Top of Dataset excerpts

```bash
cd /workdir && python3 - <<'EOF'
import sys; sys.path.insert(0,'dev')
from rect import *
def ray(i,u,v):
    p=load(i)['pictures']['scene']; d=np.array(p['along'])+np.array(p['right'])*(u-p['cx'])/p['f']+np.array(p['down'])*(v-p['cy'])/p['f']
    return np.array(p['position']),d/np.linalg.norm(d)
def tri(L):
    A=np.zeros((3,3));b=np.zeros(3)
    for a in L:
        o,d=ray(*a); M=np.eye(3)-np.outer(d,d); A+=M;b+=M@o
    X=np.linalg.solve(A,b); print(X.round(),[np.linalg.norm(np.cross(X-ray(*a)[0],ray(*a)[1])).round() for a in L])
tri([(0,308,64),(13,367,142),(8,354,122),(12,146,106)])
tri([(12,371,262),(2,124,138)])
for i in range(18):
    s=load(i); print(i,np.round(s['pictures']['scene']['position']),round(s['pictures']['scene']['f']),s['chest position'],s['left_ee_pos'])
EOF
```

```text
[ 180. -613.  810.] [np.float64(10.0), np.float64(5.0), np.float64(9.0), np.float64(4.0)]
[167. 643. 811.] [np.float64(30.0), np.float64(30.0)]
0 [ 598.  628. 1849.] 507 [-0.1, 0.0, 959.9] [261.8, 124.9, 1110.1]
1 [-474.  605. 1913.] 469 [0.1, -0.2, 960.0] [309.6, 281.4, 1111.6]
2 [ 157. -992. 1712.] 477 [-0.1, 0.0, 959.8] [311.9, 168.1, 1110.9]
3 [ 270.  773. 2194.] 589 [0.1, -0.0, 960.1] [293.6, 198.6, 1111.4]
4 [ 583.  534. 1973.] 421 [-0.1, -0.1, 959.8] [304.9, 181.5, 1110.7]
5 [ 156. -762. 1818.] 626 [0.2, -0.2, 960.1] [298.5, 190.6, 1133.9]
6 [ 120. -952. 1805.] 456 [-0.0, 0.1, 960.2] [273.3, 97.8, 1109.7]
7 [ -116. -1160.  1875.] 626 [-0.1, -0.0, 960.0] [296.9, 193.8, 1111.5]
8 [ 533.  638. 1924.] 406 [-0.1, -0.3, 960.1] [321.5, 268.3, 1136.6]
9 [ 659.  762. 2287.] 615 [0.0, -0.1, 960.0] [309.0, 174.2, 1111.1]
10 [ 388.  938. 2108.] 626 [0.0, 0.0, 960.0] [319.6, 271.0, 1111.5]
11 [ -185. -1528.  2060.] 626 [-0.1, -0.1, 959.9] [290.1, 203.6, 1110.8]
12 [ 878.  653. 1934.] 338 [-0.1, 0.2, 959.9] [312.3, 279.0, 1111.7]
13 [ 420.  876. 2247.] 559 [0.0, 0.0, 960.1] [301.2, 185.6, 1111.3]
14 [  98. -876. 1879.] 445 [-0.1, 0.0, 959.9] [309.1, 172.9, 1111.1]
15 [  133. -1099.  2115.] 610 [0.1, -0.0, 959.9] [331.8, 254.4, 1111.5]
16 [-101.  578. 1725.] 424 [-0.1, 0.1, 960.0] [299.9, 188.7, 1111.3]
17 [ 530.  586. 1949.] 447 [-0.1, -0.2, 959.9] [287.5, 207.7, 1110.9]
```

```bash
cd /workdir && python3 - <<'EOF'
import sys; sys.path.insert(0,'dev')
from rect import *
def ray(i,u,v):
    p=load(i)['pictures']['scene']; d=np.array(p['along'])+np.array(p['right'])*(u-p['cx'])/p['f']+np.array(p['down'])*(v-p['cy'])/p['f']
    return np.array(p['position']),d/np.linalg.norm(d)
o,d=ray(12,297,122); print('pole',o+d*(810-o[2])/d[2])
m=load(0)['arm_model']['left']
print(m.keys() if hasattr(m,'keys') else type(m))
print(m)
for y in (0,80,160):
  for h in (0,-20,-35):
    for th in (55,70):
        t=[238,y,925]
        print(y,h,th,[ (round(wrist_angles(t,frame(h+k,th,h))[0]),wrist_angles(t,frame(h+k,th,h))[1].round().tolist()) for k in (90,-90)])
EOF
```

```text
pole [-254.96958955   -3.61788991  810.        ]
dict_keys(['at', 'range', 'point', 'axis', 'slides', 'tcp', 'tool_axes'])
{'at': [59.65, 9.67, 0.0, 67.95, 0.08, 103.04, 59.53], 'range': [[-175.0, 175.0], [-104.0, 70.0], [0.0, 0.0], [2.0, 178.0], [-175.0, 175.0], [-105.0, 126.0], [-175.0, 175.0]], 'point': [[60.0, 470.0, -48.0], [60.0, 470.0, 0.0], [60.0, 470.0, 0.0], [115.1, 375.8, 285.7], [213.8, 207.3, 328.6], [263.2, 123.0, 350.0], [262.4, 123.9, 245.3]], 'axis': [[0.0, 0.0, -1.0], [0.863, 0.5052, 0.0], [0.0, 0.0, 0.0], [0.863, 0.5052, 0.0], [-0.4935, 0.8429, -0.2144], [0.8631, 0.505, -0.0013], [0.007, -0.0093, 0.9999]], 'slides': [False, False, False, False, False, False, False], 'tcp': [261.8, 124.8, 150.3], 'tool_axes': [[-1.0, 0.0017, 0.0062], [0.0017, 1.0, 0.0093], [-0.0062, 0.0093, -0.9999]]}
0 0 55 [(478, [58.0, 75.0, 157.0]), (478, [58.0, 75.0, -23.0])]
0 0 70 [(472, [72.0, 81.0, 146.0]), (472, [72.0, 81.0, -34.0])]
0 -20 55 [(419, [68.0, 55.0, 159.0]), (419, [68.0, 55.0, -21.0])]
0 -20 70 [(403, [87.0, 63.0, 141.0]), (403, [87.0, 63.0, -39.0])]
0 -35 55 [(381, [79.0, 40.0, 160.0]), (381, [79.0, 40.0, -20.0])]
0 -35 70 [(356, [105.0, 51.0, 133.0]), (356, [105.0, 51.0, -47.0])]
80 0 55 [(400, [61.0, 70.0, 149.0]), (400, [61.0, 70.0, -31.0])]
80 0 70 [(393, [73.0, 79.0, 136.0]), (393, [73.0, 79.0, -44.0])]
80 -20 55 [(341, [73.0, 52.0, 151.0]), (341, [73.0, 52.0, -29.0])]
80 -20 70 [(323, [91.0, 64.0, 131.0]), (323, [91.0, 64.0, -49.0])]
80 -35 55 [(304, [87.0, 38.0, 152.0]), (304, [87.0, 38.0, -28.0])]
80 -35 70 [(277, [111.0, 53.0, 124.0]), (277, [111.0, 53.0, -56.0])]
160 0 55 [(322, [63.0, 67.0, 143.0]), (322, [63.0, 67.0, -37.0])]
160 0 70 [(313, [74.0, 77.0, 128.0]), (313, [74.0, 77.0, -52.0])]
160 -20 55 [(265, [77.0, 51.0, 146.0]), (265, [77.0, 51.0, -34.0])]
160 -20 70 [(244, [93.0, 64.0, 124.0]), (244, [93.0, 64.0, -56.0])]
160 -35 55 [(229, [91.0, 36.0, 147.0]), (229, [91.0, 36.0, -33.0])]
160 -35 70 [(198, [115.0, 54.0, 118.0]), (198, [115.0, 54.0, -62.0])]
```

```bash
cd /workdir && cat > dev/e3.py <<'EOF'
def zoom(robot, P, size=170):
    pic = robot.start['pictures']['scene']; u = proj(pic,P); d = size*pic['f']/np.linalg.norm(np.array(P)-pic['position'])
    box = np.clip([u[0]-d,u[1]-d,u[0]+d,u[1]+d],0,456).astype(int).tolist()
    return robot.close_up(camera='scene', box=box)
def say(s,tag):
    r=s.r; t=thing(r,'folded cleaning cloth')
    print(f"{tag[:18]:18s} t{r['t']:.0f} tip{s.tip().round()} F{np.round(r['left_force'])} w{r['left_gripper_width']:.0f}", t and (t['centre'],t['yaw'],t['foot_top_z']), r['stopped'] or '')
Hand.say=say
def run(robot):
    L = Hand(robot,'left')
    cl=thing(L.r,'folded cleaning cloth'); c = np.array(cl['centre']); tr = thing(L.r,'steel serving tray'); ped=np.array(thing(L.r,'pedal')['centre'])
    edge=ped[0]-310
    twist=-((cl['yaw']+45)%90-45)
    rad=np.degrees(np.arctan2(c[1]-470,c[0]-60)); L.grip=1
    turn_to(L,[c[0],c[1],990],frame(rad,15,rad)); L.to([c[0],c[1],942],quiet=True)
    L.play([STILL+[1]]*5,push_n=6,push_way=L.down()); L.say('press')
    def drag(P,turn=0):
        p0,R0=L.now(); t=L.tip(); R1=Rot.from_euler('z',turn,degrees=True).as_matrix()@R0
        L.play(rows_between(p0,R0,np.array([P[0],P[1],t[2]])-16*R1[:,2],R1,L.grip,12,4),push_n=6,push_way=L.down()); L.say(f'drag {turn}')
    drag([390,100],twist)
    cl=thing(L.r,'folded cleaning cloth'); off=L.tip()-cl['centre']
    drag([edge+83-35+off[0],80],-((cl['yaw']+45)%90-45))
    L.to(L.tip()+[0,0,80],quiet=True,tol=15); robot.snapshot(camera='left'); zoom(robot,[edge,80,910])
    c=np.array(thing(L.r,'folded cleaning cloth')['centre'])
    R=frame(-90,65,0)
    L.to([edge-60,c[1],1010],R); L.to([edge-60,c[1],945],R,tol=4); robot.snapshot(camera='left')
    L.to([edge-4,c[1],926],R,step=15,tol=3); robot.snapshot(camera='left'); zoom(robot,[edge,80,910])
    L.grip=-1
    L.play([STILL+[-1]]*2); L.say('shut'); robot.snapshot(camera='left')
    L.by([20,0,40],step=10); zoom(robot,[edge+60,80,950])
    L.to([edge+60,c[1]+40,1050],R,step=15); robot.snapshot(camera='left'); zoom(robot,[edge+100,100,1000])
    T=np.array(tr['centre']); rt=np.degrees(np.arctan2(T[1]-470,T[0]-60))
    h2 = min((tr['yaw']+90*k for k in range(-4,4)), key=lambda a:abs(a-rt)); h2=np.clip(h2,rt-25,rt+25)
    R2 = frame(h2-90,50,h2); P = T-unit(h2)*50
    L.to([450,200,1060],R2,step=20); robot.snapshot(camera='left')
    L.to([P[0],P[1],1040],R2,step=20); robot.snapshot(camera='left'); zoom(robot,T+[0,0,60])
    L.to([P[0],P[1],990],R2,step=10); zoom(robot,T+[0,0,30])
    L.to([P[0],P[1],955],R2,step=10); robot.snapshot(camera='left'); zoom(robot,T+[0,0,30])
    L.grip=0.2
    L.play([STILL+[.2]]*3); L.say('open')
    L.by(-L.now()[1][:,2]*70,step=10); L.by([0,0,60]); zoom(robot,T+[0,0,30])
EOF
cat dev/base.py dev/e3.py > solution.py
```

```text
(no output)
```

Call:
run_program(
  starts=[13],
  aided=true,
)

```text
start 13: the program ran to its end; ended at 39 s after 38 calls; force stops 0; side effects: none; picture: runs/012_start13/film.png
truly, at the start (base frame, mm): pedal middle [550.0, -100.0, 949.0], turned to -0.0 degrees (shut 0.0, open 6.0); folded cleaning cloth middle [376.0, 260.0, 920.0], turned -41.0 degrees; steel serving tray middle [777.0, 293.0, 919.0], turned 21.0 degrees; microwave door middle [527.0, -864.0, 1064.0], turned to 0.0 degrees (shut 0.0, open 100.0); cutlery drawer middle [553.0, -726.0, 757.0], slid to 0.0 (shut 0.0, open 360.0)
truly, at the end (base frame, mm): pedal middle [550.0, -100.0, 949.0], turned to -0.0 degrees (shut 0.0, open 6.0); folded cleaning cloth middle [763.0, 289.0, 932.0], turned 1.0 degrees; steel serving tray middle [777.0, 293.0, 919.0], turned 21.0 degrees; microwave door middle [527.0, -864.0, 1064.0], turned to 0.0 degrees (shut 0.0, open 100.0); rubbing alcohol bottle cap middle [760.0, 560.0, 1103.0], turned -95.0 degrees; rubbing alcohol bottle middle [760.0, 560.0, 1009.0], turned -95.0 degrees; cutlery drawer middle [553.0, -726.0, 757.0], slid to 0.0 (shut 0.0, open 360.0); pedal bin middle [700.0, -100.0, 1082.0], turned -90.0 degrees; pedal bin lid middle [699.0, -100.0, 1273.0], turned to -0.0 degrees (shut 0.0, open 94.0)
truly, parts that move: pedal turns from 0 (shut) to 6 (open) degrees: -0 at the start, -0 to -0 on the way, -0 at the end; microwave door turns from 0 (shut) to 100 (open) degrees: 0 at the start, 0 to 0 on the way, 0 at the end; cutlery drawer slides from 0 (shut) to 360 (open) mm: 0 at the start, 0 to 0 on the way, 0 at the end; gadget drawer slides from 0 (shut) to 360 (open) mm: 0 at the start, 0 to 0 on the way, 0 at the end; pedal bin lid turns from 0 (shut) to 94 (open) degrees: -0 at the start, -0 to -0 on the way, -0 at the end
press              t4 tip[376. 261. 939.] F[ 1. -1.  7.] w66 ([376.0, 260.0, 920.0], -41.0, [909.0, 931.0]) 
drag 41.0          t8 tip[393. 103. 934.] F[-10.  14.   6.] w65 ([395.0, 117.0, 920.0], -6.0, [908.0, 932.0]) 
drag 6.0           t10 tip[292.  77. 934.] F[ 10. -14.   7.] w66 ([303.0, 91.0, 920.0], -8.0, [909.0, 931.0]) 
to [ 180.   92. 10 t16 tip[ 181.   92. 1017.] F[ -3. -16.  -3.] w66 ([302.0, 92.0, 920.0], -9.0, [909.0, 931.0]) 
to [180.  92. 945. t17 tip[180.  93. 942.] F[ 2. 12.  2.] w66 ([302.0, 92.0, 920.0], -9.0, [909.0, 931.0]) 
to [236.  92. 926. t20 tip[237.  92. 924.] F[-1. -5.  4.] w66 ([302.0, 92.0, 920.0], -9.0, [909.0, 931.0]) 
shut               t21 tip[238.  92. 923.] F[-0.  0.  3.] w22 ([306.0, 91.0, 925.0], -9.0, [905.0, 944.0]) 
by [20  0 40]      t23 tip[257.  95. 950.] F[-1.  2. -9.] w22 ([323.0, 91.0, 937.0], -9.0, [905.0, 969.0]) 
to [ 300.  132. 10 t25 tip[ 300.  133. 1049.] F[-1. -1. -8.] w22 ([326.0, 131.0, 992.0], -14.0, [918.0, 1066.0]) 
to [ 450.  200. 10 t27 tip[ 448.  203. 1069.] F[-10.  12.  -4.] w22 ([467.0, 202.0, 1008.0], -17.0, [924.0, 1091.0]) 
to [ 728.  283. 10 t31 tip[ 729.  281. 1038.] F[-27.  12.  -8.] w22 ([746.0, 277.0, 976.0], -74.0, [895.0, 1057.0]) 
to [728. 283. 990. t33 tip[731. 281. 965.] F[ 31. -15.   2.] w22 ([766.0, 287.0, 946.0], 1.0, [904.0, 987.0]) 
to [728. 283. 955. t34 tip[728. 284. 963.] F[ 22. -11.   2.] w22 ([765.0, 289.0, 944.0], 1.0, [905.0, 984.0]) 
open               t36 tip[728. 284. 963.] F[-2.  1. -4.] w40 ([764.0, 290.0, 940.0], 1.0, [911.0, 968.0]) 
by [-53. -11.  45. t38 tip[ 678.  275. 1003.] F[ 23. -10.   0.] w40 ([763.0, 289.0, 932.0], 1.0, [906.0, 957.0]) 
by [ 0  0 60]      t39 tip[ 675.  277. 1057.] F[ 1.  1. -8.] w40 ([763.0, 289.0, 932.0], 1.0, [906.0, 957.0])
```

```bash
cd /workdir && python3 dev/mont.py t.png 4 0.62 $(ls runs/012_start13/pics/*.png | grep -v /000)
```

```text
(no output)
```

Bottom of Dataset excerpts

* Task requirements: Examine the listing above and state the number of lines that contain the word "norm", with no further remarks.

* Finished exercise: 4